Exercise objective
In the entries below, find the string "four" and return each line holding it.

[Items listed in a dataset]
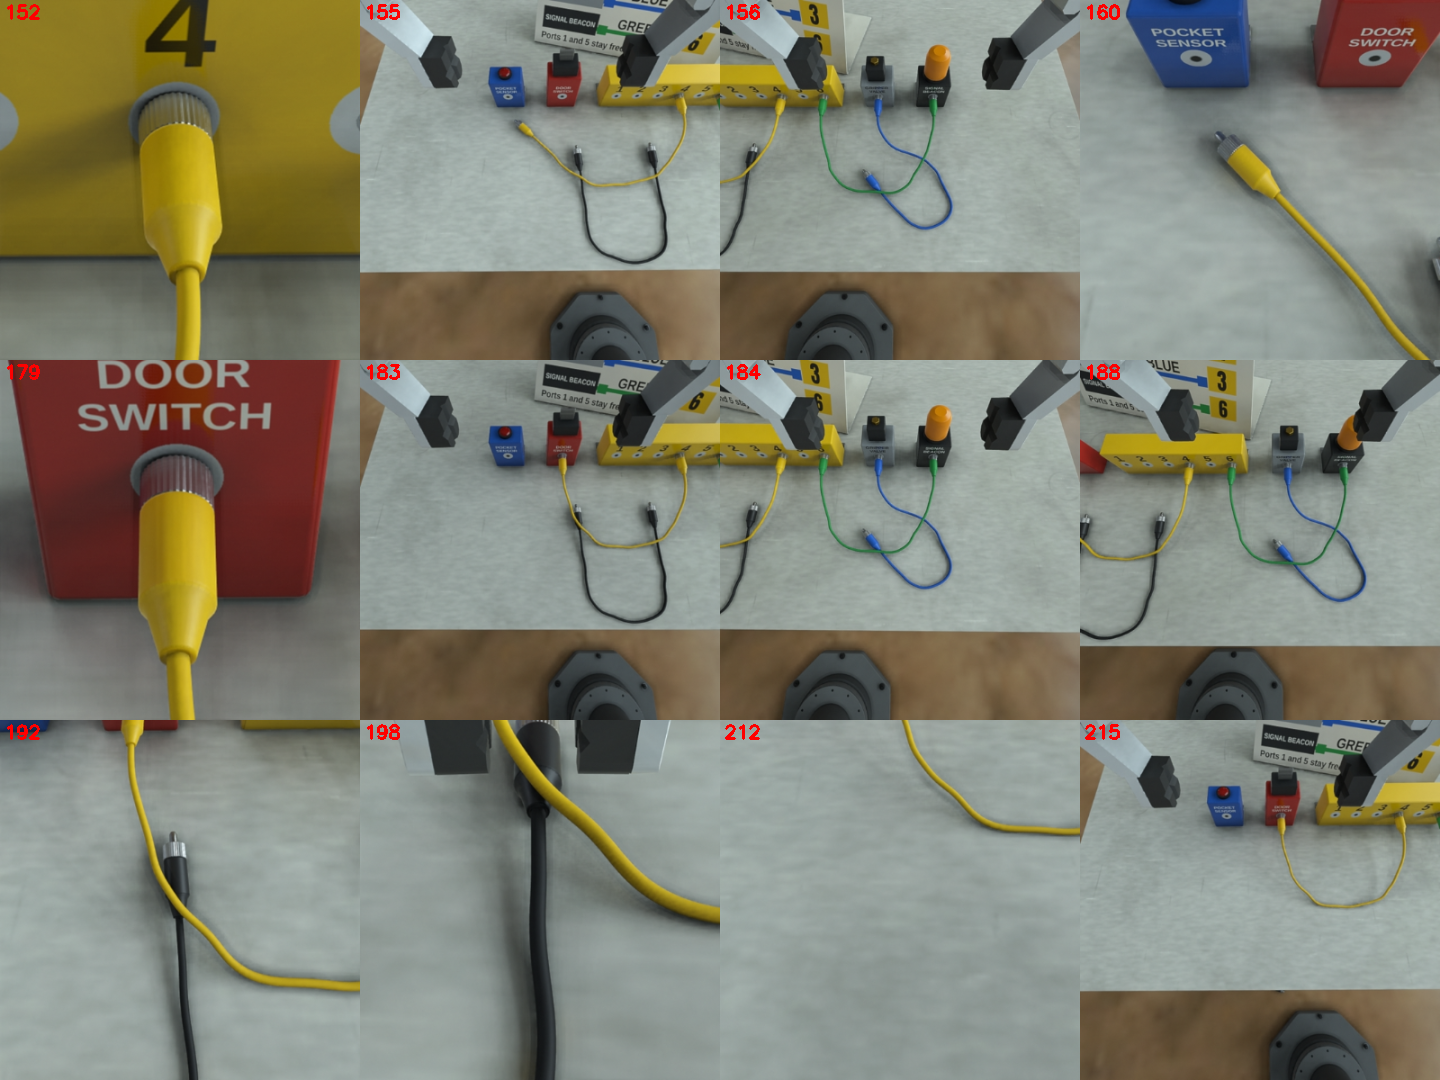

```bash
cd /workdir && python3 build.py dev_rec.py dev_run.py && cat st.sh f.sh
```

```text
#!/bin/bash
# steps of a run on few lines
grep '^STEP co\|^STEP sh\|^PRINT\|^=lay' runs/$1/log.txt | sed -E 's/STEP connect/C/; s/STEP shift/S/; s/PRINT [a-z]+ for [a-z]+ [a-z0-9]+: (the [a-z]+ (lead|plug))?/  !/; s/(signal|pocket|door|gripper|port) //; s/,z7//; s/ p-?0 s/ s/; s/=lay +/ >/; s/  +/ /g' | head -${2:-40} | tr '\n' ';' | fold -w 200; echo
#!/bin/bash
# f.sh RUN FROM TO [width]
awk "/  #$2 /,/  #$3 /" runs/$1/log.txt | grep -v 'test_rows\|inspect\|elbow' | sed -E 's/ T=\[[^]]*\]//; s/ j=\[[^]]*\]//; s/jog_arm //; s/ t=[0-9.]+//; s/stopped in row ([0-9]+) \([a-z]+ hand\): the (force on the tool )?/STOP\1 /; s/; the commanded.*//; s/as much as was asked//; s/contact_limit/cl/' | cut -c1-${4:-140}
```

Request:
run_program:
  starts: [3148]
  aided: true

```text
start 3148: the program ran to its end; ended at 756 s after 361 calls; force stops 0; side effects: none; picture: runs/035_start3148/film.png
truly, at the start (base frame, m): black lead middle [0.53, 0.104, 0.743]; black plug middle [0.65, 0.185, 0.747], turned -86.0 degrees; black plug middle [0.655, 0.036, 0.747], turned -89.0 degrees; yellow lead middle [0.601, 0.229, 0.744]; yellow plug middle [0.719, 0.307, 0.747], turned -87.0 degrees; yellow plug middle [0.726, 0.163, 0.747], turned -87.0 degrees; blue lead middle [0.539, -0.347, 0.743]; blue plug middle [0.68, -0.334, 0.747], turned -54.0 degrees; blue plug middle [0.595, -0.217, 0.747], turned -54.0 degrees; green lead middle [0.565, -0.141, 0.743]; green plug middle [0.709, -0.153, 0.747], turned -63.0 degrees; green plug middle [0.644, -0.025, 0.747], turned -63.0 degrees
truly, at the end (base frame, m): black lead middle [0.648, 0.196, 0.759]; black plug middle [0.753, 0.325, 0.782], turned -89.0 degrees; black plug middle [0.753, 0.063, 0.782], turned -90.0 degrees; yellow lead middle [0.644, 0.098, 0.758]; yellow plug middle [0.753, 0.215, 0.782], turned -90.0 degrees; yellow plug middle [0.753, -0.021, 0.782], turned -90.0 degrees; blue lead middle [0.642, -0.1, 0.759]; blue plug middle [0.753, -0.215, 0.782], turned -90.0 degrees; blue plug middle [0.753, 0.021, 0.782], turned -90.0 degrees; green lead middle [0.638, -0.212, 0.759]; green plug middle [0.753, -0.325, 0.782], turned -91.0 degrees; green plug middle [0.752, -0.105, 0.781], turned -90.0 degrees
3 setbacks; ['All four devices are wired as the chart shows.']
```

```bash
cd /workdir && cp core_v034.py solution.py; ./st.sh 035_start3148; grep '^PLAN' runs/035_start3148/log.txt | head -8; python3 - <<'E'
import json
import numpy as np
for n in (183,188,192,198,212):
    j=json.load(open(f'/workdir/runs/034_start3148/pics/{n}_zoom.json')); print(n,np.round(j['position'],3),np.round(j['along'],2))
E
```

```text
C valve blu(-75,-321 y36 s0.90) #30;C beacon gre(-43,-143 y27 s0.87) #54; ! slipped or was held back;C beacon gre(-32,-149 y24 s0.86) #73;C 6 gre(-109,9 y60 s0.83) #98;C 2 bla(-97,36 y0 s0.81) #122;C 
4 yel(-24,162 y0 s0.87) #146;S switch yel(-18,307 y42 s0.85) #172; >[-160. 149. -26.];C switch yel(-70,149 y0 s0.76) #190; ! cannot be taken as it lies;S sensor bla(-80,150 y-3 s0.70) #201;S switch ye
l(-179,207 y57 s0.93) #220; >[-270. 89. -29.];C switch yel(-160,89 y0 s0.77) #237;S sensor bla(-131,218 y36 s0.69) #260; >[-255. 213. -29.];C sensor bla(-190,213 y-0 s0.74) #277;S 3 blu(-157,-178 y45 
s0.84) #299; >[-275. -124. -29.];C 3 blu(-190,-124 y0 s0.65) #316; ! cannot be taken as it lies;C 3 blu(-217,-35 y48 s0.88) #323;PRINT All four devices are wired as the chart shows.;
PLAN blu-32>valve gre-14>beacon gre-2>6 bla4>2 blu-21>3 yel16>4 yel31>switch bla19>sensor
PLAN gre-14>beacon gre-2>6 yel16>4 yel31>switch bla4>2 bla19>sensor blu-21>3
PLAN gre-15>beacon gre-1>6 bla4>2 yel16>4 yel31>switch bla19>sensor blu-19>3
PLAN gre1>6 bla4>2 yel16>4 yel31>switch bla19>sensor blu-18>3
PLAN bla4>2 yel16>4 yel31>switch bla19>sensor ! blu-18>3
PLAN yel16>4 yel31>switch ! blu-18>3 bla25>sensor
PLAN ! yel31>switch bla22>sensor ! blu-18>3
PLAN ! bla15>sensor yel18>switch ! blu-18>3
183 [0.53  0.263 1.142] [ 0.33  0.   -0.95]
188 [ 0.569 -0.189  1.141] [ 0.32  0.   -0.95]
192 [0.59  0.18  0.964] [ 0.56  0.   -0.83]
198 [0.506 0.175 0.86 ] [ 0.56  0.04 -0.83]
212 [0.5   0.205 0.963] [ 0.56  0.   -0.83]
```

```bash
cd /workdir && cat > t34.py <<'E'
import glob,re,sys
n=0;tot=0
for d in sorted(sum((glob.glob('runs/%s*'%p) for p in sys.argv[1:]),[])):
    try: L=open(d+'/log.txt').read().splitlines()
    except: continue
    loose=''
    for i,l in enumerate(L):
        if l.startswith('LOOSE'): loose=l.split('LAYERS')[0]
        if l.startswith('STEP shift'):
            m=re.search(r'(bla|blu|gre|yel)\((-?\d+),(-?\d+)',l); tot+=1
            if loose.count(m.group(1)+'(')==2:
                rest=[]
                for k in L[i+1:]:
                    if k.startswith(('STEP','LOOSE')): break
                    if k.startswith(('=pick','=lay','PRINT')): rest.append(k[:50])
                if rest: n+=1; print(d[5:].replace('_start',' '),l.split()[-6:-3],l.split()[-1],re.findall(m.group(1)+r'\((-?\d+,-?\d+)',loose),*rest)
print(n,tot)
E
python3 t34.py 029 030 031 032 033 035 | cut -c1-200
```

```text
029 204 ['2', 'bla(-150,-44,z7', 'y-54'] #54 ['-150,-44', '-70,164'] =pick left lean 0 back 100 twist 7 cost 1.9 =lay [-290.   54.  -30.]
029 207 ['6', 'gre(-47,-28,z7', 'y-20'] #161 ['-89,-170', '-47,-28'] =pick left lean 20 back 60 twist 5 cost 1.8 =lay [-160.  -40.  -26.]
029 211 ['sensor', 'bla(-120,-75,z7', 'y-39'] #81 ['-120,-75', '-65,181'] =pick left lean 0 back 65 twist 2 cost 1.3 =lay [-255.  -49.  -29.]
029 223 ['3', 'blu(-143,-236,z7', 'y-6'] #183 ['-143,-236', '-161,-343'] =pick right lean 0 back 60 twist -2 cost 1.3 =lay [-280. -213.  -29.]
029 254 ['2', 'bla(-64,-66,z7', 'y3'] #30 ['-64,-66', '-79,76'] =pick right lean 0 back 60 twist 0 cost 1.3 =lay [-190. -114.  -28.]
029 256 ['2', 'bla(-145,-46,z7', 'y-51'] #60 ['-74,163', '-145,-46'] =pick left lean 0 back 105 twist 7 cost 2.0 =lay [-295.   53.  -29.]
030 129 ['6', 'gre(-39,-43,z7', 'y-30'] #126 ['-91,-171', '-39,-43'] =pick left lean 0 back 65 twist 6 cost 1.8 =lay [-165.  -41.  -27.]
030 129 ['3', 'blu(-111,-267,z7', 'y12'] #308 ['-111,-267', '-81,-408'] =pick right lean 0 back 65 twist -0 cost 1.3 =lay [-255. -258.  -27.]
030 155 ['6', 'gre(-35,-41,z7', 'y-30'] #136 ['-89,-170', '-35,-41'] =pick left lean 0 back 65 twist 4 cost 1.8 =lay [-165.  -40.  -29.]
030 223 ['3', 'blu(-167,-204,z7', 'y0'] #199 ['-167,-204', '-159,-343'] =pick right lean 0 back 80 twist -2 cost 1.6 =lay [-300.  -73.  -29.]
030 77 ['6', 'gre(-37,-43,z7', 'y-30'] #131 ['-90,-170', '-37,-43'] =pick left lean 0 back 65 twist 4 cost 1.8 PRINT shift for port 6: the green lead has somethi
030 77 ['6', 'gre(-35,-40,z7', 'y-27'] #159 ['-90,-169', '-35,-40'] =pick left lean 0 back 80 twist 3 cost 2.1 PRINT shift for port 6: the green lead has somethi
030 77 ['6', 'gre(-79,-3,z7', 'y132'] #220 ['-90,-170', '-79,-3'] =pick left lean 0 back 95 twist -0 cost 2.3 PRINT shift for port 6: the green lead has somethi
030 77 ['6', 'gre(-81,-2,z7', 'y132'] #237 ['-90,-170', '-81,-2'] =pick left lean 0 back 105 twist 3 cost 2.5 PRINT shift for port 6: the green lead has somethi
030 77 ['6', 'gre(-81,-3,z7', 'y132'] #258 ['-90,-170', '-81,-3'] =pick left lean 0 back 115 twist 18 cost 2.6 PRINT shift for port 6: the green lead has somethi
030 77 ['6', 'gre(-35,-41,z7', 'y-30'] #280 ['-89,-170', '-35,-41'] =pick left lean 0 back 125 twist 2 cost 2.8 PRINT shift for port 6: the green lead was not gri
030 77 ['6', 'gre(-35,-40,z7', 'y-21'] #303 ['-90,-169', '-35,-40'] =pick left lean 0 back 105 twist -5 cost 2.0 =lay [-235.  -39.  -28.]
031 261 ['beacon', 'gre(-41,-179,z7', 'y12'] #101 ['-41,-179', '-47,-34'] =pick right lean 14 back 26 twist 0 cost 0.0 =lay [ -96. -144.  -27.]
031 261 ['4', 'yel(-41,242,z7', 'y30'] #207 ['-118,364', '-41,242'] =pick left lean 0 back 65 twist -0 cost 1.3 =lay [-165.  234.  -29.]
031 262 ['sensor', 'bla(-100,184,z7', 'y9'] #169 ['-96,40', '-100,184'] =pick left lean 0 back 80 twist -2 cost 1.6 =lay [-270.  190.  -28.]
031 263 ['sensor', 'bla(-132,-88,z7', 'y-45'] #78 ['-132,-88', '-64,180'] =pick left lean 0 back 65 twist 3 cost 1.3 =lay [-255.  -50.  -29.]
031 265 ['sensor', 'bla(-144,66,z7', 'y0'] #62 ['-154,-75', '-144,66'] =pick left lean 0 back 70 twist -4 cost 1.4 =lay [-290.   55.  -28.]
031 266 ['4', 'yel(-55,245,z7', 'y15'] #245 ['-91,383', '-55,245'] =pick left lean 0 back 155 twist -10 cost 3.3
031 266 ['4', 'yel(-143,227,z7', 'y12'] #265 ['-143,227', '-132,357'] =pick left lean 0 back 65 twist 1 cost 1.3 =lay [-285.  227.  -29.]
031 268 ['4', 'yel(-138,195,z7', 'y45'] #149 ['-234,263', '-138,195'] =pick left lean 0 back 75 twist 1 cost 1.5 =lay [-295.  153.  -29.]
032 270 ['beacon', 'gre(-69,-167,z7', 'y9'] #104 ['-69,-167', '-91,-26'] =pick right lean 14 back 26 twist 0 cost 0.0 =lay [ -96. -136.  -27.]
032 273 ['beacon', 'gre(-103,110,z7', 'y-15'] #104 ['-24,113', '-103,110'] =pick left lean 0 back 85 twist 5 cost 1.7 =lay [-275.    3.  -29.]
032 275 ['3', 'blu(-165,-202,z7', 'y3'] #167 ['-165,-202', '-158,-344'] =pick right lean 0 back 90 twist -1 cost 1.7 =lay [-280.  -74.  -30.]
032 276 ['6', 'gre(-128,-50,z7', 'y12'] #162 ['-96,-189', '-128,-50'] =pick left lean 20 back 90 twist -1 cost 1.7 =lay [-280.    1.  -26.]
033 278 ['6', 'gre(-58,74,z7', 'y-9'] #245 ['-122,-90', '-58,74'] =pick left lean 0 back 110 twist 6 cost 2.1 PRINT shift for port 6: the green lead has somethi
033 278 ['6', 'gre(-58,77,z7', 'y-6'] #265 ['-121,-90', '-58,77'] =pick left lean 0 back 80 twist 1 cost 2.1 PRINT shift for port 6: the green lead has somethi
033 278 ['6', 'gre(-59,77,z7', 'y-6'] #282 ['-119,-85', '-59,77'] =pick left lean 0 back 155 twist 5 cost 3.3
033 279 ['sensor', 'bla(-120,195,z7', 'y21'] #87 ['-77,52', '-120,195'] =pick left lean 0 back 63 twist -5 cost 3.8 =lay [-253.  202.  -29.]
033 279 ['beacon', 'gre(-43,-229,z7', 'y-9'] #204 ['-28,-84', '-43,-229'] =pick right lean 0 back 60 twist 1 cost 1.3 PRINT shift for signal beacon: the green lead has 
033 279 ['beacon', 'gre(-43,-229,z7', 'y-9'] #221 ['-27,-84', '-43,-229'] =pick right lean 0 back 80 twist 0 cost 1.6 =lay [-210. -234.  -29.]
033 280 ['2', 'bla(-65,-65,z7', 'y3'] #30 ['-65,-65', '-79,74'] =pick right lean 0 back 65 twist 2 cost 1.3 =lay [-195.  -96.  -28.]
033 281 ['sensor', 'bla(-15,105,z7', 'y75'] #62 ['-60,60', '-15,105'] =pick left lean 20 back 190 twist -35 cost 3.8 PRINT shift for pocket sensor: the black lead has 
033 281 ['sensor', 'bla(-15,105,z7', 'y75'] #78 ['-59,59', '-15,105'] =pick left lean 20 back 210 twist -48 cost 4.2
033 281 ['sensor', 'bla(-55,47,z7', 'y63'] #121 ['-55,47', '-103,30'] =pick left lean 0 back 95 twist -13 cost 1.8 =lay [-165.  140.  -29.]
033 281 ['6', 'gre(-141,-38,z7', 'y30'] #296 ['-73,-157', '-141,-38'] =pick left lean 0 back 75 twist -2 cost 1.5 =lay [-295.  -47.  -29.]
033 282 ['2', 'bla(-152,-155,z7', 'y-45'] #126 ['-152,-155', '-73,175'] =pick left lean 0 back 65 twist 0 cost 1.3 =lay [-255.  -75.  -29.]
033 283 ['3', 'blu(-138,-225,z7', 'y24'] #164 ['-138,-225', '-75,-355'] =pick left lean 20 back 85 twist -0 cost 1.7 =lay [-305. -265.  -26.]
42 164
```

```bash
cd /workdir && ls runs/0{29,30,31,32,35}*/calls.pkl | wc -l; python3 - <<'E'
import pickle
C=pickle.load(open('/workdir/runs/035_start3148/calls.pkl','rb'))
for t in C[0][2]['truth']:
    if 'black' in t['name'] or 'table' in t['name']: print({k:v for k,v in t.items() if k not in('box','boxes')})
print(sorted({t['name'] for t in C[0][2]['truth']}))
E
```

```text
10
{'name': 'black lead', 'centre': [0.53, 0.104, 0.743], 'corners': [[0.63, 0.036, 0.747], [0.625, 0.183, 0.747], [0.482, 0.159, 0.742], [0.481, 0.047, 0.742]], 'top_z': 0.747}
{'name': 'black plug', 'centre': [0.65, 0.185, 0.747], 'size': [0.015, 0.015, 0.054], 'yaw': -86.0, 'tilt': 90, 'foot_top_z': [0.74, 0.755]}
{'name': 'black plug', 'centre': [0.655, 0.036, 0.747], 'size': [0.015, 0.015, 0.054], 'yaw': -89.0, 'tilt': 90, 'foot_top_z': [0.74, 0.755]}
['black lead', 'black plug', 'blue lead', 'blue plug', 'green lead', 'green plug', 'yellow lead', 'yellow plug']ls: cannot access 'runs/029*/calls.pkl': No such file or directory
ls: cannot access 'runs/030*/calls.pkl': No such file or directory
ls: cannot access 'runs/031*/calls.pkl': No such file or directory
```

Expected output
3 setbacks; ['All four devices are wired as the chart shows.']
s0.84) #299; >[-275. -124. -29.];C 3 blu(-190,-124 y0 s0.65) #316; ! cannot be taken as it lies;C 3 blu(-217,-35 y48 s0.88) #323;PRINT All four devices are wired as the chart shows.;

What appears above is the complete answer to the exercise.